It is important to stress that electromagnetism was not an effect to be expected according to the orthodox, corpuscular theories of the day. Coulomb seemingly had proved in the 1780’s that electricity and magnetism were two entirely different species of matter whose laws of action were mathematically similar but whose natures were fundamentally different. The conversion of one into the other was, literally, unthinkable. Hence, those who accepted Coulomb’s findings simply did not look for a magnetic effect.

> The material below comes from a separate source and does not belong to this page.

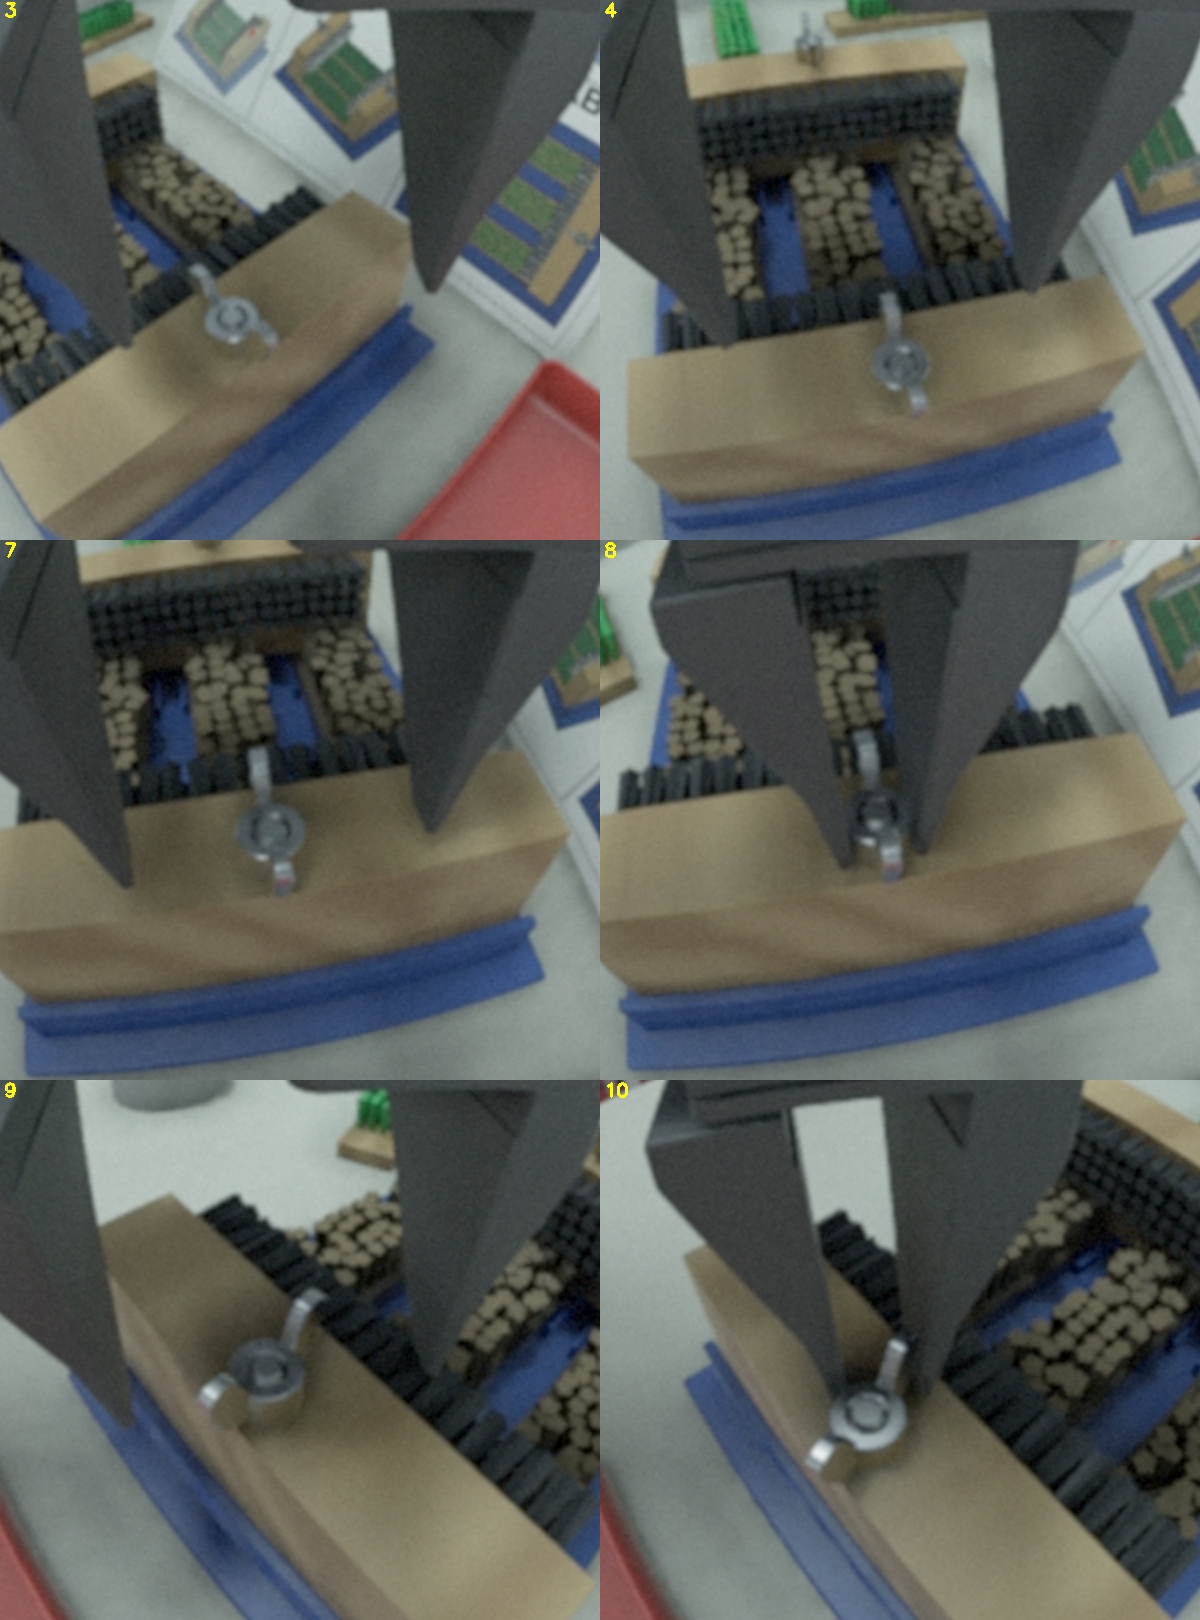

For Oersted the situation was quite different. The Kantian doctrine of Grundkräfte led directly to the idea of conversion of forces. All that was necessary was to discover the conditions under which such conversions took place. The particular conditions for the conversion of electricity into magnetism were deduced by Oersted from the nature of electricity. Electricity to him was a conflict of the positive and negative aspects of magnetism, which conflict spread out in wave fashion in space. When the electric conflict was confined in a rather narrow-gauge wire, the result was heat. When the conflict was restricted still further by decreasing the diameter of the wire, light was produced. So, Oersted suggested in his treatise on the identity of chemical and electrical forces, the magnetic force should be produced when the electrical conflict is still further confined in a very narrow-gauge wire. In 1813, therefore, he had already predicted the existence of the electromagnetic effect. He was wrong, of course, on the conditions; and this error, together with his increasing teaching duties in the years that followed, prevented him from bringing his prediction to reality. The actual discovery was made in the early spring of 1820 and may best be given in Oersted’s own words.
Electromagnetism itself was discovered in the year 1820, by Professor Hans Christian Oersted, of the University of Copenhagen. Throughout his literary career, he adhered to the opinion, that the magnetical effects are produced by the same powers as the electrical. He was not so much led to this, by the reasons commonly alleged for this opinion, as by the philosophical principle, that all phenomena are produced by the same original power. … His researches upon this subject, were still fruitless, until the year 1820. In the winter of 1819–20, he delivered a course of lectures upon electricity, galvanism, and magnetism, before an audience that had been previously acquainted with the principles of natural philosophy. In composing the lecture, in which he was to treat of the analogy between electricity and magnetism, he conjectured, that if it were possible to produce any magnetical effect by electricity, this could not be in the direction of the current, since this had been so often tried in vain, but that it must be produced by a lateral action. This was strictly connected with his other ideas; for he did not consider the transmission of electricity through a conductor as an uniform stream, but as a succession of interruptions and reestablishments of equilibrium, in such a manner that the electrical powers in the current were not in quiet equilibrium, but in a state of continual conflict.… The plan of the first experiment was, to make the current of a little galvanic trough apparatus, commonly used in his lectures, pass through a very thin platina wire, which was placed over a compass covered with glass. The preparations for the experiments were made, but some accident having hindered him from trying it before the lecture, he intended to defer it to another opportunity; yet during the lecture, the probability of its success appeared stronger, so that he made the first experiment in the presence of the audience. The magnetical needle, though included in a box, was disturbed; but as the effect was very feeble, and must, before its law was discovered, seem very irregular, the experiment made no strong impression on the audience [“Thermo-electricity,” in Edinburgh Encyclopaedia (1830), XVIII, 573–589; repr. in Oersted’s Scientific Papers, II, 356].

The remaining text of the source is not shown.